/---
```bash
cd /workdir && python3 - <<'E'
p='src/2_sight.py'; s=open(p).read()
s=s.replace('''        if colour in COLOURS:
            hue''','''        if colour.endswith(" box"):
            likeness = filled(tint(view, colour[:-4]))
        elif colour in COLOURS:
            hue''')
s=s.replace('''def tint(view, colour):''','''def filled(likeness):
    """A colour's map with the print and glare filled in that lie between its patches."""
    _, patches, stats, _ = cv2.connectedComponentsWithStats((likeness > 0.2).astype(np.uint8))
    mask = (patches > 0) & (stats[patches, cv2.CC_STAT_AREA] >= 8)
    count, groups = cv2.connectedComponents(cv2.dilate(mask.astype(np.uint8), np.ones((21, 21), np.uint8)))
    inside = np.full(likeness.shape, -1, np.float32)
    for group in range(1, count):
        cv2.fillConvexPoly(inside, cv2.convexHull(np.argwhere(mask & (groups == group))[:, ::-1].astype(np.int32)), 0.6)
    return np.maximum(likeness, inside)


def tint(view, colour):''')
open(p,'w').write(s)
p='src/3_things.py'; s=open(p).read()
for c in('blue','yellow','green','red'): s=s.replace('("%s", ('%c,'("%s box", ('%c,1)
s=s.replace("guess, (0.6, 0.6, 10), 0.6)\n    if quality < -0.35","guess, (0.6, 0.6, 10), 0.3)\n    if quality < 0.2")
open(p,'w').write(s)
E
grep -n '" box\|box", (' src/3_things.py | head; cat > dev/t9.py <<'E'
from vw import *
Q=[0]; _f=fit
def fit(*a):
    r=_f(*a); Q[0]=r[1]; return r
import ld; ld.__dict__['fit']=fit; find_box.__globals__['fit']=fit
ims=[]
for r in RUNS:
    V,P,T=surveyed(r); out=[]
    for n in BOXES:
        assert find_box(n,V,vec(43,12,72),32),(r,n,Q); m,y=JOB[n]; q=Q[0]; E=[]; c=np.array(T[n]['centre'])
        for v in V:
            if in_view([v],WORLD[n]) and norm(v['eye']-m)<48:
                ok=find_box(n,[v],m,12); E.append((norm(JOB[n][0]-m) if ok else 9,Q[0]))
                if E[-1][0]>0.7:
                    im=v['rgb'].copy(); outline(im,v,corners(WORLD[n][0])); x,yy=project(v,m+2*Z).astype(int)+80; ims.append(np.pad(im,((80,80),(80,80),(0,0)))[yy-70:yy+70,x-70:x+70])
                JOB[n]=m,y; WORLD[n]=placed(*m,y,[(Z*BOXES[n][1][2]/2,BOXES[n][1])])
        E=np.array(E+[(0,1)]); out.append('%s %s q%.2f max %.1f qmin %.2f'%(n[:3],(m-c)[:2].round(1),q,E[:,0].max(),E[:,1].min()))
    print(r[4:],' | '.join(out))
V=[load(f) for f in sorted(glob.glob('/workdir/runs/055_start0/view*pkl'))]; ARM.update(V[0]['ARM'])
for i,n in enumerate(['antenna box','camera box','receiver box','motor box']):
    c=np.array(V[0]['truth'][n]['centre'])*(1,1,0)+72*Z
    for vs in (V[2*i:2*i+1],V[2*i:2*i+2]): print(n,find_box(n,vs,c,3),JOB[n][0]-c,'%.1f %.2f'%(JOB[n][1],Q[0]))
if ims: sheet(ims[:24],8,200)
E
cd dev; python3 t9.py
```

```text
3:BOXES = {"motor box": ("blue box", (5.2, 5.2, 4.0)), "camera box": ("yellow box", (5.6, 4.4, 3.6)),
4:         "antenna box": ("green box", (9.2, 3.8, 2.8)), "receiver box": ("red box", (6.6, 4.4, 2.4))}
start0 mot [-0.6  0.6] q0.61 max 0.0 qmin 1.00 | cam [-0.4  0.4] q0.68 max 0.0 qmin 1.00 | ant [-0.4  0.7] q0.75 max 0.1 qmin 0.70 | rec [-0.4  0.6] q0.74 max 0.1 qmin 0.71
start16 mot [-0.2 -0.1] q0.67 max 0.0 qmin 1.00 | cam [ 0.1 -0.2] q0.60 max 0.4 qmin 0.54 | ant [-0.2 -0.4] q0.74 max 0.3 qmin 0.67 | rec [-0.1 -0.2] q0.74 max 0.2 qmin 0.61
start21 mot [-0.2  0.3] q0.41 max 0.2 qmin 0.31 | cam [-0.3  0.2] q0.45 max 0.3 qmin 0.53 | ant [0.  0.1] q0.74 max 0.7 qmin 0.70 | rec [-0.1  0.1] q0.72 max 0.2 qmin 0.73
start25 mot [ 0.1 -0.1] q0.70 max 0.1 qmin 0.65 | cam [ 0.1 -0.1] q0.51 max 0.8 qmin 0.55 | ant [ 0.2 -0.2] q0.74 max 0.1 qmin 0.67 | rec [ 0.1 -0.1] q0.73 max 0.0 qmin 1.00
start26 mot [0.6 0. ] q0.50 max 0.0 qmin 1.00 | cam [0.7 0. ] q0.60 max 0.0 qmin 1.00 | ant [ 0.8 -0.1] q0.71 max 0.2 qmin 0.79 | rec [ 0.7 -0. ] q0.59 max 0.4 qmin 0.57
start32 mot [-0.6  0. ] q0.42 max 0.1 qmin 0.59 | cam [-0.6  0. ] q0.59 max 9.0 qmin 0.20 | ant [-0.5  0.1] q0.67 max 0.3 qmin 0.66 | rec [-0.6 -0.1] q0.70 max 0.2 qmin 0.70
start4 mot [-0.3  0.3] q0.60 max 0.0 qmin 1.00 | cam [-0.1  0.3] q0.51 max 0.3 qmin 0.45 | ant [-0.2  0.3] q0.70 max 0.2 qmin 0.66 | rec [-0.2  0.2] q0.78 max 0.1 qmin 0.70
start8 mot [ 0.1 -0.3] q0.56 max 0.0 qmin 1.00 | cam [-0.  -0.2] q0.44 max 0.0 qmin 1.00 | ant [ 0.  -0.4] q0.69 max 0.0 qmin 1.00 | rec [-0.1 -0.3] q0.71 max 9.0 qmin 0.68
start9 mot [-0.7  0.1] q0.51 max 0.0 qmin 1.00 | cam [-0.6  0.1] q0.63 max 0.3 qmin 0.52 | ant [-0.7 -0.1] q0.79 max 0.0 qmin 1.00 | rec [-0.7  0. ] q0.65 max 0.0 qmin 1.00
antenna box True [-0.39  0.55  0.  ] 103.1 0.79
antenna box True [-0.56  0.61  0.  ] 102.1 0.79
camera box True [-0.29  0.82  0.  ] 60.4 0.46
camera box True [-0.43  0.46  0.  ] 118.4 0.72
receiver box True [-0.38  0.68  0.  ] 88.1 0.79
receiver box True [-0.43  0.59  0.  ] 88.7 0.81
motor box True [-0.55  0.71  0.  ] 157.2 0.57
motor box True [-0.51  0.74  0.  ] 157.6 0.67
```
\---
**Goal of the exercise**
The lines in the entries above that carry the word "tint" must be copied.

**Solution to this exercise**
            likeness = filled(tint(view, colour[:-4]))
s=s.replace('''def tint(view, colour):''','''def filled(likeness):
def tint(view, colour):''')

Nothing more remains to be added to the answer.